Хоть бы слово сказал, думал Джо. Почему он все молчит? Джо искоса взглянул на брата. Может, жалеет о деньгах? Рука Джо ощупала карман, куда он ссыпал монеты, предварительно убедившись, что в нем нет дыр. «Значит, двадцать у меня есть. Можно будет купить молока и мяса… Деньги маме не отдам. А Робину можно сказать, откуда они у меня… Пять оставлю себе и завтра, сразу же после работы, выкуплю долговую расписку. На бумажке ведь обозначен адрес Мавра. Но что будет завтра на фабрике?» Он невольно вздохнул. Билли услышал.
– Что еще?
– Если б знать, как все дальше пойдет, – нерешительно сказал Джо.
– На эту неделю вам денег хватит. Это примерно столько же, сколько с вас удержали. Верно ведь?
– Верно. Ну, а как будет с мистером Мавром? Ты говорил, мы и это уладим. Мавр-то думает, что мировой судья решит в нашу пользу. Он думает, нам вернут деньги, и тогда мы сможем отдать ему долг.
– Ну, так он глубоко ошибается.
– То есть как? – Снова в голосе Джо зазвучали запальчивые, враждебные нотки, а глаза так и впились в Билли.
– Очень просто, – ответил Билли. – Мировой судья, само собой, станет на сторону фабриканта.
Джо кивнул. Ему тоже так казалось. Он успокоился.
– А потом, это все-таки сделал один из нас, Клингов, – хоть они и не знают, но это же так.
– Гм! – Билли размышлял. Немного погодя он медленно, словно признание это далось ему с трудом, согласился: – Верно. А твоего доктора предоставь мне, я с ним договорюсь.

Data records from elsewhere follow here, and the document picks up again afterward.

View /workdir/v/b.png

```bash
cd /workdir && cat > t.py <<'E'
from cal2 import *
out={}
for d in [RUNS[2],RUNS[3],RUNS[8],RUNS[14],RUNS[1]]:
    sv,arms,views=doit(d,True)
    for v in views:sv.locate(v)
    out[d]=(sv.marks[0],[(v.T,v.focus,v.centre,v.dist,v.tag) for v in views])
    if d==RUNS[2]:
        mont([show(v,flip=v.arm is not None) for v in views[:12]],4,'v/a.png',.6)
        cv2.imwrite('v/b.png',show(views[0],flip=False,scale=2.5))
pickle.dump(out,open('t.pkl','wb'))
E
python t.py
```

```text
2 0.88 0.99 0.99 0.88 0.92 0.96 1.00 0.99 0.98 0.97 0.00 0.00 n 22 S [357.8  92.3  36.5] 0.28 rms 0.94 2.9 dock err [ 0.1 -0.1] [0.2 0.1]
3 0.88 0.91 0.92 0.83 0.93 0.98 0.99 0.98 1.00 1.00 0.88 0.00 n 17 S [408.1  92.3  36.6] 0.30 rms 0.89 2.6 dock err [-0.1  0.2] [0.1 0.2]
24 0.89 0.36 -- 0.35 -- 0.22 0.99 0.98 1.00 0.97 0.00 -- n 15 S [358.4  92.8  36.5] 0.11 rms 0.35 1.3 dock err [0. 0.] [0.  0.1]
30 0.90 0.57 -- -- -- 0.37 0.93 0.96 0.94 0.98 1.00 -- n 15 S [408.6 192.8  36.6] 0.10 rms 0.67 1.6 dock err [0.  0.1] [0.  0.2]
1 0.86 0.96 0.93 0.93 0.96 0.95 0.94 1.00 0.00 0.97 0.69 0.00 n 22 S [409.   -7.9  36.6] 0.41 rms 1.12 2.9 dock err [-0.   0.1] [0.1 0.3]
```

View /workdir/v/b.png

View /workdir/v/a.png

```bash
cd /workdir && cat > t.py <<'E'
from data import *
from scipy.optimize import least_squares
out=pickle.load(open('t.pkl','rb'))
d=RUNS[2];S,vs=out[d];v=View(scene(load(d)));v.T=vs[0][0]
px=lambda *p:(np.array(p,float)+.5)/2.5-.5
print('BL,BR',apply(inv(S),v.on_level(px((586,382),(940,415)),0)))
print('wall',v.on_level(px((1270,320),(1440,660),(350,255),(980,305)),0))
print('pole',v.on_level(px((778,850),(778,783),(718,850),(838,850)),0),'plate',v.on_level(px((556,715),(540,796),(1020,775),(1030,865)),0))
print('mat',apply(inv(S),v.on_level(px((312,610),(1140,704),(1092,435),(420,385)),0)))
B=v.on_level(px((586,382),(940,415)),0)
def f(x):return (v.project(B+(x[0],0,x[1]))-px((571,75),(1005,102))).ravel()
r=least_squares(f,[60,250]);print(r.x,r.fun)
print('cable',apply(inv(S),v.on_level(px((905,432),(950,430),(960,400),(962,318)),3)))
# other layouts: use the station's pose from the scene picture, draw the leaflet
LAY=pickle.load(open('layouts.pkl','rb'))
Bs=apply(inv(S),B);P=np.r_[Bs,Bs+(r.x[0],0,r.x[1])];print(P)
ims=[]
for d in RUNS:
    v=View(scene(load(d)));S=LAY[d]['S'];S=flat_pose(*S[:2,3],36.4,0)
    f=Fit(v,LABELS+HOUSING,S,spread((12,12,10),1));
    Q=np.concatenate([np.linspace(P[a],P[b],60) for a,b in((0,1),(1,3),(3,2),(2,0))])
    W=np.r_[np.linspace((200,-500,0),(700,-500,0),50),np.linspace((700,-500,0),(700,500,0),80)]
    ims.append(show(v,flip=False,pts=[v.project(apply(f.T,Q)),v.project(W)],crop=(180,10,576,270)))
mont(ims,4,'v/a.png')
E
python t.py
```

Тебе? Как это? Ты же его вовсе не знаешь!
Ну, адрес-то у него есть. Вот я и схожу к нему. Если хочешь, пойдем вместе, мне надо на него поглядеть. Может, ты и прав; может, он и в самом деле не богач. Не беспокойся, я сразу раскушу. Через две недели я принесу тебе, то есть твоему доктору, еще десять шиллингов. Но сперва я хочу с ним поговорить, его прощупать, а тогда уже отдать монеты. Да не гляди ты на меня так, не съем я твоего Мавра или как его там зовут! Где же встретимся?
Захваченный врасплох, Джо сдался.
– Может, на старом месте? Оксфорд-стрит, угол Черинг-роуд?
– Заметано! Значит, через две недели. В понедельник. К шести или чуть позже. Как у тебя со сменой?
Джо подсчитал и в знак согласия кивнул. Перед ними замаячила остановка омнибуса. В омнибусе народу было полно, но кондуктор дожидался: по расписанию еще рано было давать сигнал к отправлению. Джо простился и полез на империал. Вдруг Билли вспомнил о лежавшем в кармане апельсине и кинул его брату наверх. Джек сказал:
– Очисть сперва, Джо. Внутри он сладкий и сочный.
Лошади тронули. Билли и Джек несколько секунд бежали рядом, и Билли крикнул:
– Отдай матери! Это из Италии. И не потеряй платок!
Потом они отстали. Джо втянул носом необычный аромат южного плода и завернул его в теплый платок. Он уже не страшился завтрашнего дня. «Ничего они от меня не узнают! Никто-никто, даже Эндер, если он вообще появится». Только одному Мавру решил он доверить тайну.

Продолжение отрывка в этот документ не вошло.